1 The Court takes judicial notice of the docket in Jells’s underlying criminal case. See Orabi v. Att’y Gen. of the U.S., 738 F.3d 535, 537 n.1 (3rd Cir. 2014) (stating that the court “may take judicial notice of the contents of another [c]ourt’s docket”); Wilson v. McVey, 579 F. Supp. 2d 685, 688 n.5 (M.D. Pa. 2008) (taking judicial notice of court docket). Federal Bureau of Prisons (“BOP”) inmate locator (https://www.bop.gov/inmateloc/), an anticipated release date of September 10, 2026. Jells commenced the instant action by filing his Section 2241 habeas petition, which the Clerk of Court docketed on November 25, 2025. (Doc. No. 1.) Jells neither remitted the filing

fee nor sought leave to proceed in forma pauperis when he filed his petition; as such, an Administrative Order issued providing him with a period of thirty days to pay the filing fee or apply for leave to proceed in forma pauperis. (Doc.

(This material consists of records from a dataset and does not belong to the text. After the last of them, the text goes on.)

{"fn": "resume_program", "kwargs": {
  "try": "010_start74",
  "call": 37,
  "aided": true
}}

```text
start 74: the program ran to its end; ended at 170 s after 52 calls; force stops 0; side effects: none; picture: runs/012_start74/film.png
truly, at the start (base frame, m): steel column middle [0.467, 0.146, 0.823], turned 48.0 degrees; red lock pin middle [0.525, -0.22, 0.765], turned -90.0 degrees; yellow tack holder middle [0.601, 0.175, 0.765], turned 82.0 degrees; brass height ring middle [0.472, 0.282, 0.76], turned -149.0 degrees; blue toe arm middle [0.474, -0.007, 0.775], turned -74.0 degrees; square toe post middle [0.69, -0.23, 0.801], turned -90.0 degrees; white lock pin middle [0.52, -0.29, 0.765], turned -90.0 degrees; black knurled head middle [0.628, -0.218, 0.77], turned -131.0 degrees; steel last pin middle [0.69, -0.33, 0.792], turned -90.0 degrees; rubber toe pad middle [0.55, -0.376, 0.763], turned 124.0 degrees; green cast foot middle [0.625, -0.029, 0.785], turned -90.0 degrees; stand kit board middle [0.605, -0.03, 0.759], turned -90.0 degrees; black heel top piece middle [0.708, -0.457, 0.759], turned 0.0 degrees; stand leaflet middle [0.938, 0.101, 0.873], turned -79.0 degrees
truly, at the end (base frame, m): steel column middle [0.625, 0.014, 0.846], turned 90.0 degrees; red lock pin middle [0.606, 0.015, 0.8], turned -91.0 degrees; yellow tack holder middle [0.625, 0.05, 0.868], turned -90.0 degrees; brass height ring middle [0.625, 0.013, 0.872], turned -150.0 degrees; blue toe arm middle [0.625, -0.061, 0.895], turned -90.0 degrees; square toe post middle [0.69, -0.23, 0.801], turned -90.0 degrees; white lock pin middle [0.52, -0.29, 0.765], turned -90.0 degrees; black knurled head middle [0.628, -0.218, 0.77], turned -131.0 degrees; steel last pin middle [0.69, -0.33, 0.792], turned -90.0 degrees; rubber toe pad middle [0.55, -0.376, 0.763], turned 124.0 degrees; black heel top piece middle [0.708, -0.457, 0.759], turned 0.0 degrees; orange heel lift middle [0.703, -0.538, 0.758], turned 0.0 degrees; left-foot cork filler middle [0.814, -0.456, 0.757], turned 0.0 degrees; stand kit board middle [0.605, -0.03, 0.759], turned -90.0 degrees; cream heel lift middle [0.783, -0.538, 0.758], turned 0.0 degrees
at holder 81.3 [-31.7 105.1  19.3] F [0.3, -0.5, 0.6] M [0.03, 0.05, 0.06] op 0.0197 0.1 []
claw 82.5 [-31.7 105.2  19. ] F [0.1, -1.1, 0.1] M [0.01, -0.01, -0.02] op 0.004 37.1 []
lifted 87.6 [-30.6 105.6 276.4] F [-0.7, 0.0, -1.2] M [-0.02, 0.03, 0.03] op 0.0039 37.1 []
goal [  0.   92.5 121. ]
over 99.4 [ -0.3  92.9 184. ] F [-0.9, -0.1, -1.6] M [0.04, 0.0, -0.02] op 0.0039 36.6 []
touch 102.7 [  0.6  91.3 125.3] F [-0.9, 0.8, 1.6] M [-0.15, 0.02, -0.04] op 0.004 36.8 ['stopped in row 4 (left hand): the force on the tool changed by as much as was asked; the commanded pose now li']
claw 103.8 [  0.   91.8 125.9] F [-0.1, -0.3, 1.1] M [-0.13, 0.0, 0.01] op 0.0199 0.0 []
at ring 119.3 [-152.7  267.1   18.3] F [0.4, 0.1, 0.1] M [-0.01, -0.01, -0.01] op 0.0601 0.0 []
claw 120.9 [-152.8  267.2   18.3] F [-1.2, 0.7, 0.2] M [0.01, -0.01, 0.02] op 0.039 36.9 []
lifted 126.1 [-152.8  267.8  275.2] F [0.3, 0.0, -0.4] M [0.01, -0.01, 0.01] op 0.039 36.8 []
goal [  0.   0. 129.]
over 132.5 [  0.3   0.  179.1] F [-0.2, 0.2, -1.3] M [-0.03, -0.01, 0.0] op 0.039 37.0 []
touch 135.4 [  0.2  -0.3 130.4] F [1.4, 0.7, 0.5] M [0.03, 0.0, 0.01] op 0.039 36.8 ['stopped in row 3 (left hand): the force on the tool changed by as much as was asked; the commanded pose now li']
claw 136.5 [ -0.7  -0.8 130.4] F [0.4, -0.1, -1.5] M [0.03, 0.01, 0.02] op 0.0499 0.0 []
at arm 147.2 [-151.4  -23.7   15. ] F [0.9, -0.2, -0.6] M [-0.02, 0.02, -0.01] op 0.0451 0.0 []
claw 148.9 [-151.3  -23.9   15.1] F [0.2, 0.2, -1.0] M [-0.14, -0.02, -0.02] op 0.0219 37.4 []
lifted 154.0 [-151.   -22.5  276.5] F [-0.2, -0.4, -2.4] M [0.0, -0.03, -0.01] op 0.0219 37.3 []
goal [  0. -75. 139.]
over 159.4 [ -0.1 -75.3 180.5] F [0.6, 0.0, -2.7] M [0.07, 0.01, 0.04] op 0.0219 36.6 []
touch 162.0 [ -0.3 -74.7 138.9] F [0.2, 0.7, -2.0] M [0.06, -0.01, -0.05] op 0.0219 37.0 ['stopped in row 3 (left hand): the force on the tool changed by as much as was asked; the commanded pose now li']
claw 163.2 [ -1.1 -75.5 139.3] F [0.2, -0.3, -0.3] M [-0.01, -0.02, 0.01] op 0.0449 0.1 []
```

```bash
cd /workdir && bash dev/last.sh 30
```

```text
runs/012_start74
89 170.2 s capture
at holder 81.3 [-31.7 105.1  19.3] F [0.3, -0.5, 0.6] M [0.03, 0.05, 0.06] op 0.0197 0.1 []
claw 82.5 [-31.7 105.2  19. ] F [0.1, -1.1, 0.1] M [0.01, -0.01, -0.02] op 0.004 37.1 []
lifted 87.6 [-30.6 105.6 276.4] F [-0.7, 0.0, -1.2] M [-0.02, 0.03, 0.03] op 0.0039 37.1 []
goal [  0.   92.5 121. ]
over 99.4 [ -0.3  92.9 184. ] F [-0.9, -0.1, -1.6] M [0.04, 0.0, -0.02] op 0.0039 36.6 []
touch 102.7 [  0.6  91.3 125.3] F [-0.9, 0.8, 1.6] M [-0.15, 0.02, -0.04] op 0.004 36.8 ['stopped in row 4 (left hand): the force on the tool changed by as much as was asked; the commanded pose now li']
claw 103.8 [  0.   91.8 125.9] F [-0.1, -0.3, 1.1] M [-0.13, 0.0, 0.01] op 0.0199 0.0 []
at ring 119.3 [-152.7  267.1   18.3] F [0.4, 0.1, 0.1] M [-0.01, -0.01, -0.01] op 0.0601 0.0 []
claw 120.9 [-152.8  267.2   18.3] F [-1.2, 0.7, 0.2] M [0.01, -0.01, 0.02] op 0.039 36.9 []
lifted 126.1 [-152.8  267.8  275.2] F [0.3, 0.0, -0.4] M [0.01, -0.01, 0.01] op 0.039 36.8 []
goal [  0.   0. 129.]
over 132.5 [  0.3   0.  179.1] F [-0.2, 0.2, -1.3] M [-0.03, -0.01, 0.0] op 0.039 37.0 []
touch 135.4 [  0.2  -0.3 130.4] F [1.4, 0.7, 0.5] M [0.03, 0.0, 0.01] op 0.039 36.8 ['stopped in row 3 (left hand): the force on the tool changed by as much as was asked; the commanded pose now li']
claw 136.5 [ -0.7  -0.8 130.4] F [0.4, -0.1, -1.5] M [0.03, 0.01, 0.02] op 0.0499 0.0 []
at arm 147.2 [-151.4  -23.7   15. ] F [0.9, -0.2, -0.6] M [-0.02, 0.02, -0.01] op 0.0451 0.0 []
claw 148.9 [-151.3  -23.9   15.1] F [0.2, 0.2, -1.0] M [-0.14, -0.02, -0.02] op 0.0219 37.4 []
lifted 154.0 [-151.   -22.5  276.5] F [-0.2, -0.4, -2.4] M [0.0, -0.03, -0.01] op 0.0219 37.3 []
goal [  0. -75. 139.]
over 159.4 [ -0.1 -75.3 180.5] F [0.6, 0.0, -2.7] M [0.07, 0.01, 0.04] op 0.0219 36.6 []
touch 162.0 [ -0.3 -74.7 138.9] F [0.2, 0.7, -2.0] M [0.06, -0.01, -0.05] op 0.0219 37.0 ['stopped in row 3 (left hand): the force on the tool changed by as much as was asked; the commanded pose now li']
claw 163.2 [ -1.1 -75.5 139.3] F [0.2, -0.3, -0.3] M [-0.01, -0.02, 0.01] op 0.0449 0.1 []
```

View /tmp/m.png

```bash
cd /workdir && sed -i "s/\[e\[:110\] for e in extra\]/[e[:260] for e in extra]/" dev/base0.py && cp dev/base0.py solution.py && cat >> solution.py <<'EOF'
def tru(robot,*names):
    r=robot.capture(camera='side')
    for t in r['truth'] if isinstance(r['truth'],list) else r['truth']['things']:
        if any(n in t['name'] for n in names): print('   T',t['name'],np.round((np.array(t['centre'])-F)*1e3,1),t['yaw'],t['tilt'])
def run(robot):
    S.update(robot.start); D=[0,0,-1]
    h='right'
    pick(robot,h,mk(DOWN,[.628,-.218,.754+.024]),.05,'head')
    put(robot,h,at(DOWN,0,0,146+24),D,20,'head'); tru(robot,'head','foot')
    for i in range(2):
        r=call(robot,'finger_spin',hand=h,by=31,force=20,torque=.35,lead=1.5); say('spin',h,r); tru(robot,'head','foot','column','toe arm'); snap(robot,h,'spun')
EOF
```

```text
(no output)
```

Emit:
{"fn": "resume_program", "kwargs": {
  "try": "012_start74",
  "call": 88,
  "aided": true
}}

No. 3.) In response, Jells timely paid the fee. See (Unnumbered Docket Entry Between Doc. Nos. 3 and 4). On December 16, 2025, the Court issued an order which, inter alia, directed Respondent to file a response to Jells’s Section 2241 petition. (Doc. No. 5.) Respondent timely filed a response in opposition to the petition on December 31, 2025. (Doc. No. 6.) Jells did not file a reply brief in further support of his petition, and the time for him to do so has passed. As such, Jells’s petition is ripe for disposition. II. LEGAL STANDARDS

A. Section 2241 Habeas Petitions Section 2241 confers federal jurisdiction over a habeas petition that has been filed by a federal inmate challenging “not the validity but the execution of [their] sentence.” See Cardona v. Bledsoe, 681 F.3d 533, 535 (3d Cir. 2012) (citations and footnote omitted); Woodall v. Fed. Bureau of Prisons, 432 F.3d 235, 241 (3d Cir. 2005) (stating that Section 2241 “allows a federal prisoner to challenge the ‘execution’ of his sentence in habeas”). While “the precise meaning of ‘execution of the sentence’ is hazy[,]” the phrase has been interpreted as to “put into effect” or “carry out.” See Woodall, 432 F.3d at 242, 243 (citation omitted). As a result, a federal inmate may challenge conduct undertaken by the BOP that affects the duration of the inmate’s custody. See, e.g., Barden v. Keohane, 921 F.2d 476, 478–79 (3d Cir. 1990) (finding that a federal inmate’s Section 2241 petition is actionable where the inmate attacks the term of their custody by challenging the way the BOP is computing their federal sentence). B. Exhaustion of Administrative Remedies Under Section 2241

Although Section 2241 does not contain an explicit statutory exhaustion requirement, the Third Circuit Court of Appeals has consistently required a federal inmate to exhaust their administrative remedies before filing a Section 2241 petition. See Moscato v. Fed. Bureau of Prisons, 98 F.3d 757, 760 (3d Cir. 1996) (“Federal prisoners are ordinarily required to exhaust their administrative remedies before petitioning for a writ of habeas corpus pursuant to § 2241.” (citations omitted)). Exhaustion is required “for three reasons: (1) allowing the appropriate agency to develop a factual record and apply its expertise facilitates judicial review; (2) permitting agencies to grant the relief requested conserves judicial resources; and (3) providing agencies the opportunity to correct their own errors fosters administrative autonomy.” See id. at 761–62 (citations omitted)). Exhaustion is not required when it would not promote these goals.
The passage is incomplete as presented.